# Representing numbers as sums of fibonacci numbers

1. Oct 25, 2011

### kaalen

I have the following homework to do. Apologies if it seems very easy - I just had a knee surgery and I think I can't really think straight due to pain medication, I feel so fuzzy and sleepy and my damn knee still hurts like \$#%&.

So instead of representing numbers in a binary way I need to represent them as sums of fibonacci numbers where i-th number indicates whether that fibonacci number is part of the sum.
For example string 101110 represents the number f6+f4+f3+f3+f2 = 14.
What I need to do is come up with an algorithm to increment such fibonacci counter.

I found these solutions on the internet http://lcbb.epfl.ch/algs10/ex2-sol.pdf but I'm not even able to wrap my head around that at the moment.

If I go baby steps and count from 0 upwards
853211 (these are just fib. numbers to help with my short attention span)

0 000000
1 000001
2 000011 - last two flits are 01, we change them to 11
3 000101 - change last two to 01 and report carry 1
4 000111 - last two flits are 01, simply change to 11
5 001001 - last two flits are 11, change to 01, carry 1 to the 3rd position and then one more forward cause the 3rd one is 1

The result is 4 instead of 5 so I messed it up somewhere.

2. Oct 25, 2011

### chiro

Hey kaalen and welcome to the forums.

Just to clarify are you trying to represent an arbitrary number in a base system that has every base corresponding to the specific fibonnaci number?

In other words you take any number N and and you write it as a linear combination of other fibonacci numbers?

3. Oct 25, 2011

### AlephZero

Since by defnition $F_{n+1} = F_n + F_{n-1}$ your "pseudo-binary" representaton is not unique.
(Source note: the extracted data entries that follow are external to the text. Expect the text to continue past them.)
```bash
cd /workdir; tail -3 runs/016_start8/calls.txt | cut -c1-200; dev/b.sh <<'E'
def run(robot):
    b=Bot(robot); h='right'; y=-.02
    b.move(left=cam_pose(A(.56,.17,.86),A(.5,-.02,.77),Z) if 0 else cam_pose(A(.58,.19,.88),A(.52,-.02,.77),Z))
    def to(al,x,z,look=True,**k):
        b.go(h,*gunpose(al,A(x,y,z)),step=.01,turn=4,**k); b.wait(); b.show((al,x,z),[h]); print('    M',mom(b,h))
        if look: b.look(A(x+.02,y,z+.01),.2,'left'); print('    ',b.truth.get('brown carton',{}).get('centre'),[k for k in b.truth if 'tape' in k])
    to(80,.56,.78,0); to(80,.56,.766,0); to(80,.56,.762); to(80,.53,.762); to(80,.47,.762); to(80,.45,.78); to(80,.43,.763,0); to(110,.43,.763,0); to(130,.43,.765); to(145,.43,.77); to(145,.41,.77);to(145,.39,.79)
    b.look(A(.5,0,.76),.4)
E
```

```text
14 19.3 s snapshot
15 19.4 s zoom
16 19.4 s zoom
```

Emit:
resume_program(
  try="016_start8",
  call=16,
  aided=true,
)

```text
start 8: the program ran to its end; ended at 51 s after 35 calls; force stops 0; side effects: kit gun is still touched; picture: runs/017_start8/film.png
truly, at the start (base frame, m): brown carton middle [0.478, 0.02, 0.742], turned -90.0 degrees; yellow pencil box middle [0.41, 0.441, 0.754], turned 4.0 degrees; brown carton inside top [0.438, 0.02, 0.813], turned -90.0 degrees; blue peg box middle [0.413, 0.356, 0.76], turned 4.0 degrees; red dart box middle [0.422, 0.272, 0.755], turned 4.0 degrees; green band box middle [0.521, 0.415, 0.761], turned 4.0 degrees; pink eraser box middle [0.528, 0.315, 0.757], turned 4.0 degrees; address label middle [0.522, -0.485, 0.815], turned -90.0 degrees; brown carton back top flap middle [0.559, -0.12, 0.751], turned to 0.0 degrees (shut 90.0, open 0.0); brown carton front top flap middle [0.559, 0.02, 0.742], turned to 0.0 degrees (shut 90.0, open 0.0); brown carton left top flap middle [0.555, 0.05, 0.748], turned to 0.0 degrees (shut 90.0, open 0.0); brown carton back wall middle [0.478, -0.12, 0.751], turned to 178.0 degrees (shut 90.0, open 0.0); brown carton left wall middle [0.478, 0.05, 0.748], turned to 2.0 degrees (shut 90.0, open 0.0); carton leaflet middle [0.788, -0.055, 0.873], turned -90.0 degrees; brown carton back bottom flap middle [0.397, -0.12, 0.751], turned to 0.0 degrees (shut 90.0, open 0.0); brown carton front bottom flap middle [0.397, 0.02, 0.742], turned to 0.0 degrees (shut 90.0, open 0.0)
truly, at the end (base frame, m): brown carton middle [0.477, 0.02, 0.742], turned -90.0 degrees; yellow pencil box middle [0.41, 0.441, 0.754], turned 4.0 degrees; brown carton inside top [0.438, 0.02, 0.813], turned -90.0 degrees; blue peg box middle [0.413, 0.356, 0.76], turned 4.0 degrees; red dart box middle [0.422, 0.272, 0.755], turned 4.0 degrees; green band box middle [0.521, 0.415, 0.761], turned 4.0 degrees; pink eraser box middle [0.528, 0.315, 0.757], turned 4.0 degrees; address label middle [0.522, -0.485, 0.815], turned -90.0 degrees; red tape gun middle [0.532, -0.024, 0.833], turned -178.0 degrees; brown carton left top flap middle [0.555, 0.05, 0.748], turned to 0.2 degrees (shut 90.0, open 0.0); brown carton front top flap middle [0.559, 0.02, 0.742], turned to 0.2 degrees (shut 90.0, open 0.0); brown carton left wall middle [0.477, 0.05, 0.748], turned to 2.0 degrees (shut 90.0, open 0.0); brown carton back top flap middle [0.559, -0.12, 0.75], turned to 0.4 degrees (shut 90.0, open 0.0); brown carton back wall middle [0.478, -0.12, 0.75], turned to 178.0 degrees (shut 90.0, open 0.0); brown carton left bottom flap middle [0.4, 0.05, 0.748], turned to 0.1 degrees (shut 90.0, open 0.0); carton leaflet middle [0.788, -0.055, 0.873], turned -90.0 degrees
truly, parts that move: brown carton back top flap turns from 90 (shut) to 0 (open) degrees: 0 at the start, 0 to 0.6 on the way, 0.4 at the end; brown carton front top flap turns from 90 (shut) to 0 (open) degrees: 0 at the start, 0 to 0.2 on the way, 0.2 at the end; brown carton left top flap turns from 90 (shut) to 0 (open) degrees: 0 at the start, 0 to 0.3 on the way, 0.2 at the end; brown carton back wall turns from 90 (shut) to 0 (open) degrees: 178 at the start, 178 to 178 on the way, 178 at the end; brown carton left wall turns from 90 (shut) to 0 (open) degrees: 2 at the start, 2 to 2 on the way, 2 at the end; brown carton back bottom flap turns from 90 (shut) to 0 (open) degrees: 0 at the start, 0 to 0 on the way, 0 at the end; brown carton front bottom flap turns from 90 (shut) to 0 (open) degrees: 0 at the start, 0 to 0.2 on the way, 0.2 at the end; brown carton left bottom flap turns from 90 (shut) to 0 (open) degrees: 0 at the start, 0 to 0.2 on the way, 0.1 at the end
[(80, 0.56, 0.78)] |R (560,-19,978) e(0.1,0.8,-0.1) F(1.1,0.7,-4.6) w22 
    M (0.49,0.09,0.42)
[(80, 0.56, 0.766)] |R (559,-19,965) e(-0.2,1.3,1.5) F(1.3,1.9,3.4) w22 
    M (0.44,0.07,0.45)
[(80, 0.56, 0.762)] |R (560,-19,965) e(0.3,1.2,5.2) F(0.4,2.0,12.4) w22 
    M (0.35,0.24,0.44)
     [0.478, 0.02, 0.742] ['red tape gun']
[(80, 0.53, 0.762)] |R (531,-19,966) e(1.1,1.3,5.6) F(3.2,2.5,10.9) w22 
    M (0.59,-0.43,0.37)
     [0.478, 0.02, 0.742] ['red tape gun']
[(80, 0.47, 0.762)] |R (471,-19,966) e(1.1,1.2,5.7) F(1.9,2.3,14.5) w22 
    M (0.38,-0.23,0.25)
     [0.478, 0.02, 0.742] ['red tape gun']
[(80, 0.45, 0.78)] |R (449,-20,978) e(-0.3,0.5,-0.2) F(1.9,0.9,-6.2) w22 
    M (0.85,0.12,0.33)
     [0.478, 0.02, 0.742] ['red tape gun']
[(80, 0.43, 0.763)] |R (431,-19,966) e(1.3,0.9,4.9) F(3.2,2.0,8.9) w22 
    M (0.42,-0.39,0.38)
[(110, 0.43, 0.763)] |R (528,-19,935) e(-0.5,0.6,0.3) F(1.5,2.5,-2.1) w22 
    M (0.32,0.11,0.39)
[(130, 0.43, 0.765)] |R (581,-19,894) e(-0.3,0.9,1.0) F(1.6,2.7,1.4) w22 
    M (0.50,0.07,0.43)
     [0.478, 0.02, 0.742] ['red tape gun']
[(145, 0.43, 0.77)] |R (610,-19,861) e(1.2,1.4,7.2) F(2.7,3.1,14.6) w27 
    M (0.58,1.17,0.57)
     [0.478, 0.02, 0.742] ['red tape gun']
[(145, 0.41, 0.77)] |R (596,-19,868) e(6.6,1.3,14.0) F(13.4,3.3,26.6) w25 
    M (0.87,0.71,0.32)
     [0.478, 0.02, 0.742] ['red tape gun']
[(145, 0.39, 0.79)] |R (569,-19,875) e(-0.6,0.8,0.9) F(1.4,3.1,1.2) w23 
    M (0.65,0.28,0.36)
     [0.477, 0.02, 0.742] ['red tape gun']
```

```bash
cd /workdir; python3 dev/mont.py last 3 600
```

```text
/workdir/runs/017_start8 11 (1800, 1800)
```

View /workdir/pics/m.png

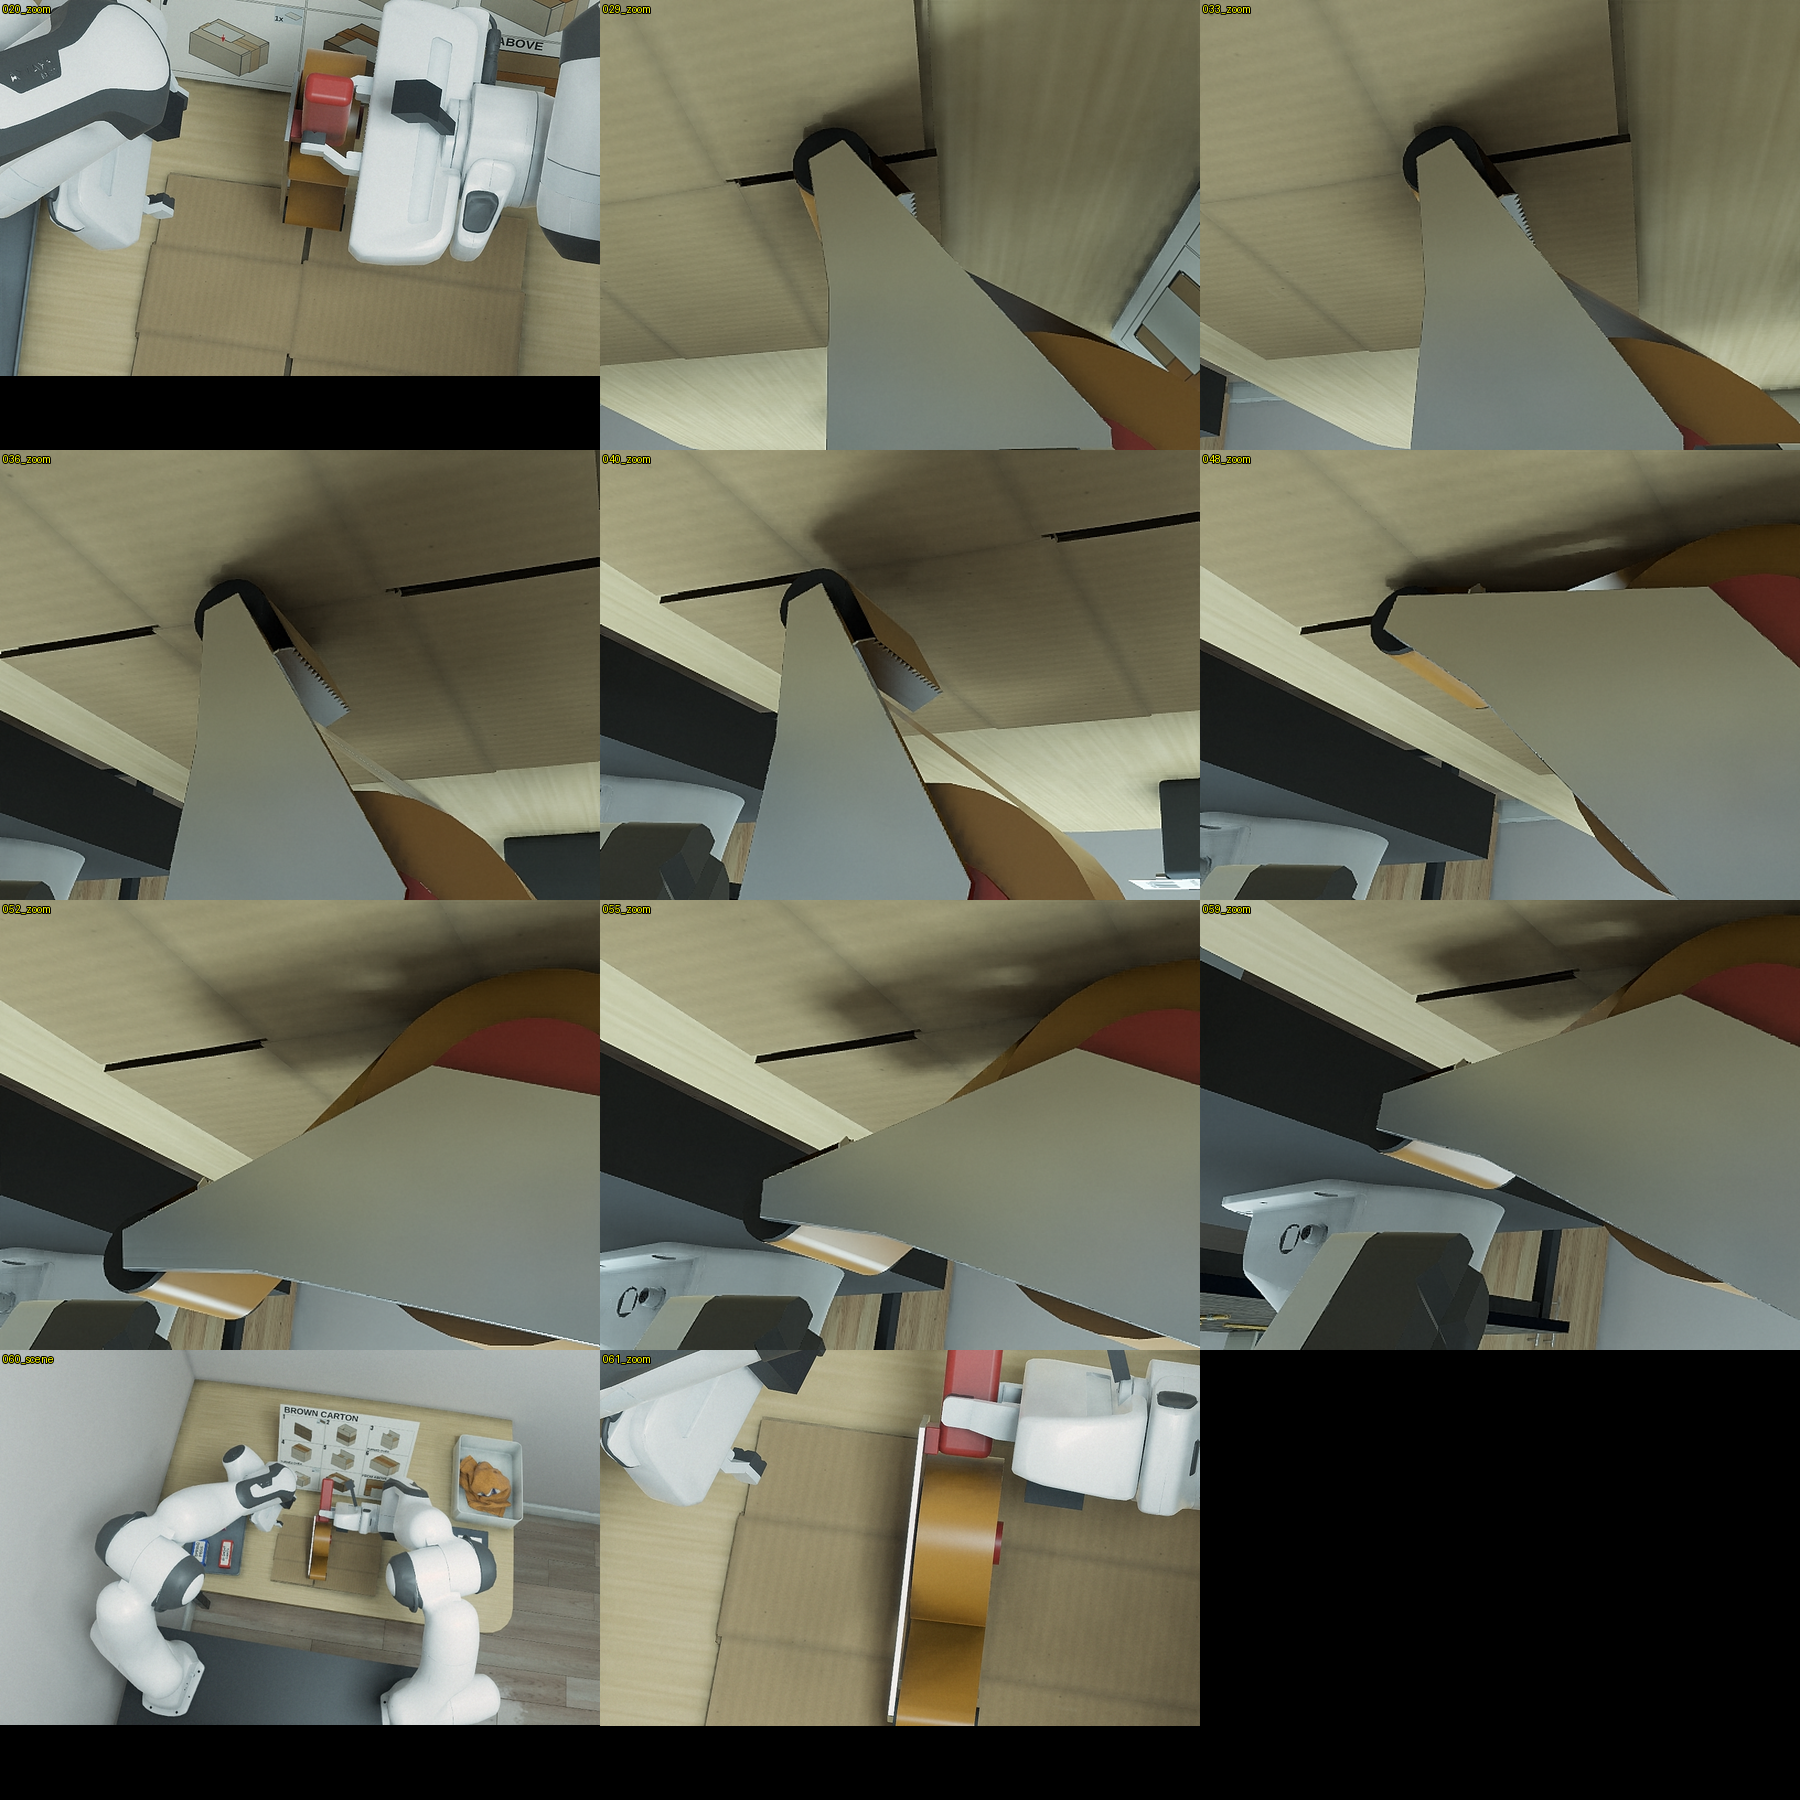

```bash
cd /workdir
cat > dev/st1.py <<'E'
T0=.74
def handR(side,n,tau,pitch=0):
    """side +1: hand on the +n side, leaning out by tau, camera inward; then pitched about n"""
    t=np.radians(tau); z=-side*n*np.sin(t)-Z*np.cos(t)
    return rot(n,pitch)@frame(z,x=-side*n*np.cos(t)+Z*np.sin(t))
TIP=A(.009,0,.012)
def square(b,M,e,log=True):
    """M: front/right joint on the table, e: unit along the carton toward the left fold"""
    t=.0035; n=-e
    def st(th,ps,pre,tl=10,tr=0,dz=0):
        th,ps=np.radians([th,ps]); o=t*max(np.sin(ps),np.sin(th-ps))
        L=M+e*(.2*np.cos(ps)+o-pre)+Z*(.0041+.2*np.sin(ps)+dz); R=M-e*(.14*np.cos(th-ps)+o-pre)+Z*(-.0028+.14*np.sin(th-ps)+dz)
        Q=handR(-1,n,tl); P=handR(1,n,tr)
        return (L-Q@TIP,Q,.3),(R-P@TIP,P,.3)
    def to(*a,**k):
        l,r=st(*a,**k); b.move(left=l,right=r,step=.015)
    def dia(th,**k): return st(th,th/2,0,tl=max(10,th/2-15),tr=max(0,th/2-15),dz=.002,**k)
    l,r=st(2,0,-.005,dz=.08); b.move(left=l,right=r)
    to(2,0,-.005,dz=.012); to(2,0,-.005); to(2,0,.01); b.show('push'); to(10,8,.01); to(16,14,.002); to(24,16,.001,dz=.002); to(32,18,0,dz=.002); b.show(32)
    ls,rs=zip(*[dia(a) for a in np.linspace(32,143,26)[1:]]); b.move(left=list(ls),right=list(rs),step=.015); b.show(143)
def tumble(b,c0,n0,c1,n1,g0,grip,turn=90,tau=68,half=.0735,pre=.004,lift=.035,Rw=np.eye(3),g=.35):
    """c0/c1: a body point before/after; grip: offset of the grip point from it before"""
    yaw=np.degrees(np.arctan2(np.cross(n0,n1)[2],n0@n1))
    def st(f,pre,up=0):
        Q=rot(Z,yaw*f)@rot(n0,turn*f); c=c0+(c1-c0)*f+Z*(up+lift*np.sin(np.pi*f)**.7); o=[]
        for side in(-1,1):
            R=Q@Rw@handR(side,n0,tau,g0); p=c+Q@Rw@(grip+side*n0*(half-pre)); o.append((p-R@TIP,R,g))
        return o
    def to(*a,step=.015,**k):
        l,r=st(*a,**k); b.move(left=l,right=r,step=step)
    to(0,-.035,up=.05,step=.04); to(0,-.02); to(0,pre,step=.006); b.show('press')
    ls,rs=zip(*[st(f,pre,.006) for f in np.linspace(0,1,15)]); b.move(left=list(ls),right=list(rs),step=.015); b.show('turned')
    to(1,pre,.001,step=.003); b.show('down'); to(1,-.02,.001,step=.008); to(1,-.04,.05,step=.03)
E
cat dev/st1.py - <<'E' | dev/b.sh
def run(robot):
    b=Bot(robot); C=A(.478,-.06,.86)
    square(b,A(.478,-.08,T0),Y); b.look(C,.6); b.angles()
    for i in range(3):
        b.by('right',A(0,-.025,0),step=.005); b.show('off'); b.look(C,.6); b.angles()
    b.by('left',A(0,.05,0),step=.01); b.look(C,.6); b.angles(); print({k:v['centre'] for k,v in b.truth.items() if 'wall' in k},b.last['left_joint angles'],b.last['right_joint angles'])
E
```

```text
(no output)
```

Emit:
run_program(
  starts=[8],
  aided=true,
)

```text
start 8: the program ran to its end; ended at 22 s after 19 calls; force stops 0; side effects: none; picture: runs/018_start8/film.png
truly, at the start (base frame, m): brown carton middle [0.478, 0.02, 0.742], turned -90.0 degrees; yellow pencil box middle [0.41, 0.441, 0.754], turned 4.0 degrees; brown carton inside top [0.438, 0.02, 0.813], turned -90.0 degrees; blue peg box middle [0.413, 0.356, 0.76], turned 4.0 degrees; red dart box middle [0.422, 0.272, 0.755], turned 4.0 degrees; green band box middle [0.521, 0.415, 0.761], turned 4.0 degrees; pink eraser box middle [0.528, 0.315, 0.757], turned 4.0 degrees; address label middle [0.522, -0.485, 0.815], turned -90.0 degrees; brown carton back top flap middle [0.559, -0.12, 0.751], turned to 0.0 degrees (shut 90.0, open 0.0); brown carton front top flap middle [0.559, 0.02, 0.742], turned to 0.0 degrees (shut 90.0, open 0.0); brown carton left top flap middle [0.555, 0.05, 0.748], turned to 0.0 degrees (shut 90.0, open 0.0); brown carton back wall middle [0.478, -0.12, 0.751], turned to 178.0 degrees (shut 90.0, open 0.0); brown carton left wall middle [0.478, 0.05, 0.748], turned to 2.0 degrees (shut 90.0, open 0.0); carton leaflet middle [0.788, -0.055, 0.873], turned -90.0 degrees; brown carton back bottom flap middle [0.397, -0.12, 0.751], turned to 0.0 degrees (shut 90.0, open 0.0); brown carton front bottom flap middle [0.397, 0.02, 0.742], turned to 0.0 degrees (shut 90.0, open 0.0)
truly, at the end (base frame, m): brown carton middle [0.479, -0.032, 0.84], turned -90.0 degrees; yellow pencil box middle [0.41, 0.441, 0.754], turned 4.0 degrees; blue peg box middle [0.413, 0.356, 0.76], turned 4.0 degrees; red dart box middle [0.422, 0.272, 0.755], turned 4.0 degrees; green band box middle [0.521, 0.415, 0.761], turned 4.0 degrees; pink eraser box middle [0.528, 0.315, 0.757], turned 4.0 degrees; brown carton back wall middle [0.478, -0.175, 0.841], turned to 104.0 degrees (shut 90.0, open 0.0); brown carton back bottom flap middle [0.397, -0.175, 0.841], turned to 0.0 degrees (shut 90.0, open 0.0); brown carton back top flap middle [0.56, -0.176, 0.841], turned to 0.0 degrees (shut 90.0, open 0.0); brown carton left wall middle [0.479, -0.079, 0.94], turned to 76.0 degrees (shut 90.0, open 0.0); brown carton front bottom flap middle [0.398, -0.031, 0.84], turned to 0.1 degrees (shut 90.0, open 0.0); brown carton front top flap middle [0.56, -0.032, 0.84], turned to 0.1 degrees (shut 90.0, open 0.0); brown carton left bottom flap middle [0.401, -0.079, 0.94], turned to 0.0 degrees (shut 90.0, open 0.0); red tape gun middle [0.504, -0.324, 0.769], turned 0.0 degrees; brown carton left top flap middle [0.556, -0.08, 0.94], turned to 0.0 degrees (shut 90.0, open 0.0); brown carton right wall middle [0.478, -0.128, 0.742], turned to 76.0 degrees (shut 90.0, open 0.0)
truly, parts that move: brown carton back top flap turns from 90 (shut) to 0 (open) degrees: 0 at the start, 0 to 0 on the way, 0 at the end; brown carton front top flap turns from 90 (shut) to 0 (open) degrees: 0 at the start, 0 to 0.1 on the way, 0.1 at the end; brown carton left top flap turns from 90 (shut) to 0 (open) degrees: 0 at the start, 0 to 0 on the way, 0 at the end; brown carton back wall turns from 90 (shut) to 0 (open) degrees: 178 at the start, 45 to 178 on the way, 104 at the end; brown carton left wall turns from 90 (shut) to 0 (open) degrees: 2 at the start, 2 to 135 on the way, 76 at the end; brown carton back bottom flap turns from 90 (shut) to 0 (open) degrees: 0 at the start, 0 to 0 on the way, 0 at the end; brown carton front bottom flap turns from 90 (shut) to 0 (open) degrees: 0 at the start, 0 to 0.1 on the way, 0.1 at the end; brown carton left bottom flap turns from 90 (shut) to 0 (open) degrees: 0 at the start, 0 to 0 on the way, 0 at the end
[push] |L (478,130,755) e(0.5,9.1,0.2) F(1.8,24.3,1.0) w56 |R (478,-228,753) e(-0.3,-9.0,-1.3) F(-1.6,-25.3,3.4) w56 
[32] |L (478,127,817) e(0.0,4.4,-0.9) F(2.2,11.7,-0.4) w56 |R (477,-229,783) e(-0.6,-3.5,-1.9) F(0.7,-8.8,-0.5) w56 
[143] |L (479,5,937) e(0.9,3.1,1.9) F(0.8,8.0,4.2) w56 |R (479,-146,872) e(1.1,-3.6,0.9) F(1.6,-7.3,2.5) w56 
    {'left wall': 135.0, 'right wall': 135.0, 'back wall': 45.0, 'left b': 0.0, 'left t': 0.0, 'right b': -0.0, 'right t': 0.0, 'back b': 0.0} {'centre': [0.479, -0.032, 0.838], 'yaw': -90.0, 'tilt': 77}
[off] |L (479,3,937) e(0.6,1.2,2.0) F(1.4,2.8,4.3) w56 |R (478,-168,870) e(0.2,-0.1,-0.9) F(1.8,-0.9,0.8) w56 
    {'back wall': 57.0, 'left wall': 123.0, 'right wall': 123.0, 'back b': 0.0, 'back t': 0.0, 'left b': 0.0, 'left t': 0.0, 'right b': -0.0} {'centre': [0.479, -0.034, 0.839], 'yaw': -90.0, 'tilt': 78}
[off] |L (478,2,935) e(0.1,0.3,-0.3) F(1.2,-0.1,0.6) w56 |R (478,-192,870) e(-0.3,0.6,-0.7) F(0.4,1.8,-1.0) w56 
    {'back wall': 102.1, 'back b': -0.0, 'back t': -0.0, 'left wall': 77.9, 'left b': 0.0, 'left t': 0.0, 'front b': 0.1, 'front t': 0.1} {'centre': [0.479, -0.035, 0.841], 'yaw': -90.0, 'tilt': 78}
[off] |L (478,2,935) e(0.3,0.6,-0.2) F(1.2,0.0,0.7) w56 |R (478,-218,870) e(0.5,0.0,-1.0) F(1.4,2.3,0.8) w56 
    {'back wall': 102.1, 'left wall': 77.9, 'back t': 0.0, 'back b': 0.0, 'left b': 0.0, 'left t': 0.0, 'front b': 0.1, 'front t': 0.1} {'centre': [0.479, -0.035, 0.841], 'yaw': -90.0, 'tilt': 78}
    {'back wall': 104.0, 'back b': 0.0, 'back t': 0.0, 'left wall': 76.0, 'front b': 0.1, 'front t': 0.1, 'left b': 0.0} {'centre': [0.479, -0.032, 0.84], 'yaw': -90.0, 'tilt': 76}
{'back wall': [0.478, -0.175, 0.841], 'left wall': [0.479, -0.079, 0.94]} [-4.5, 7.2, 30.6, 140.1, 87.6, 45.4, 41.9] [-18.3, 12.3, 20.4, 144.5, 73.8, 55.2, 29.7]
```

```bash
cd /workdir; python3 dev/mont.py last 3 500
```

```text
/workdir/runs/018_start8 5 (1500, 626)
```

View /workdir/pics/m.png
For example 5 could be 1x5 + 0x3 + 0x2 + 0x1 or
0x5 + 1x3 + 1x2 + 0x1

The consequece is, you can "carry forwards" using the previous TWO digits, not just one. In other words you can replace ...011... by ...100... anywhere without changing the value of the "number".

If you do that, you can see a pattern developing in the two lowest-order digits as you count:

1 = 00001
2 = 00010
3 = 00011 = 00100
4 = 00101
5 = 00110 = 01000
6 = 01001
7 = 01010
8 = 01011 = 01100 = 10000
9 = 10001
etc

4. Oct 25, 2011

### kaalen

Hmm, this is wrong
1 = 00001
2 = 00010 --> that's still 1
3 = 00011 = 00100 --> that's not 3, it's 2
4 = 00101 --> that's 3
5 = 00110 = 01000 --> that's 3
6 = 01001 --> that's 4
etc

If you look at the above instructions (in pdf), they say the following
I get lost where the bolded text starts.

This is how I counted so far
0 000000
1 000001
2 000011 - last two flits are 01, we change them to 11
3 000101 - change last two to 01 and report carry 1
4 000111 - last two flits are 01, simply change to 11
Then for 5 I have the following three options (like you said representation isn't unique)
5 001011
5 001100
5 010000

If I follow the same rules as for incrementing up to 4 I get the following
111 that's 4
last two digits are 11, so we change to 01 and report carry, therefore I get
(1+1)01 and that's
1001... which...damn, is not 5 but 4 so I did something wrong. I'll keep staring at my notebook and maybe I'll get it eventually

5. Oct 26, 2011

### AlephZero

OK, you are using the digits (from right to left) to represent 1, 1, 2, 3, 5, etc

I ignored the duplicated "1" so my digits represent 1, 2, 3, 5, 8, etc.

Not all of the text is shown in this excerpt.